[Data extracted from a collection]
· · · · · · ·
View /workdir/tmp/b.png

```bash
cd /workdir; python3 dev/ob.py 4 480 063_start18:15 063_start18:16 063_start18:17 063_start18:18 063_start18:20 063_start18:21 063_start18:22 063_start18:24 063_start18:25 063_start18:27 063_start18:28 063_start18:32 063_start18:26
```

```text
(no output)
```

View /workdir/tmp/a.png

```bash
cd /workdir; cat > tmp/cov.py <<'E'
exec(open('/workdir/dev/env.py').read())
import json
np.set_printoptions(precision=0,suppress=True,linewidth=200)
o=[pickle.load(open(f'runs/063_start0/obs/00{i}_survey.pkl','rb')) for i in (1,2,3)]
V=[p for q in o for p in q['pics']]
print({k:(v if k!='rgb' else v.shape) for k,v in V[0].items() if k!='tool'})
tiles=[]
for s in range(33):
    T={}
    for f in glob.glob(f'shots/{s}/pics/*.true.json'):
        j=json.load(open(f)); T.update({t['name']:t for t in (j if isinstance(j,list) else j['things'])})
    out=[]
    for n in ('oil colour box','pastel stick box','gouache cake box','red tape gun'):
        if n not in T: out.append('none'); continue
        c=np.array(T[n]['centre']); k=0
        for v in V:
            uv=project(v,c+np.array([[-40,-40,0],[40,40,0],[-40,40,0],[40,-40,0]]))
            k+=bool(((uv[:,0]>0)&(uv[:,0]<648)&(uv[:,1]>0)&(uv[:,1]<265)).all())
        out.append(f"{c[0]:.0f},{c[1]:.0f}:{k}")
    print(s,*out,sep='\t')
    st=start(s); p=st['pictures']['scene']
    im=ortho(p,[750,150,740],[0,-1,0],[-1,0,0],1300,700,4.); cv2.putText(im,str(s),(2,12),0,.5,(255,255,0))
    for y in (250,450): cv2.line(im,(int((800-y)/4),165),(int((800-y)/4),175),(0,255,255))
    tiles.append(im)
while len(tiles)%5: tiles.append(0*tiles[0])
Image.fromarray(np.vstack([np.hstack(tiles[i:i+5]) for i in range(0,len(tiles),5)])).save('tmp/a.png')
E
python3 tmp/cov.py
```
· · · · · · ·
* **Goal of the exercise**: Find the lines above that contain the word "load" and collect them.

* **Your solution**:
o=[pickle.load(open(f'runs/063_start0/obs/00{i}_survey.pkl','rb')) for i in (1,2,3)]
        j=json.load(open(f)); T.update({t['name']:t for t in (j if isinstance(j,list) else j['things'])})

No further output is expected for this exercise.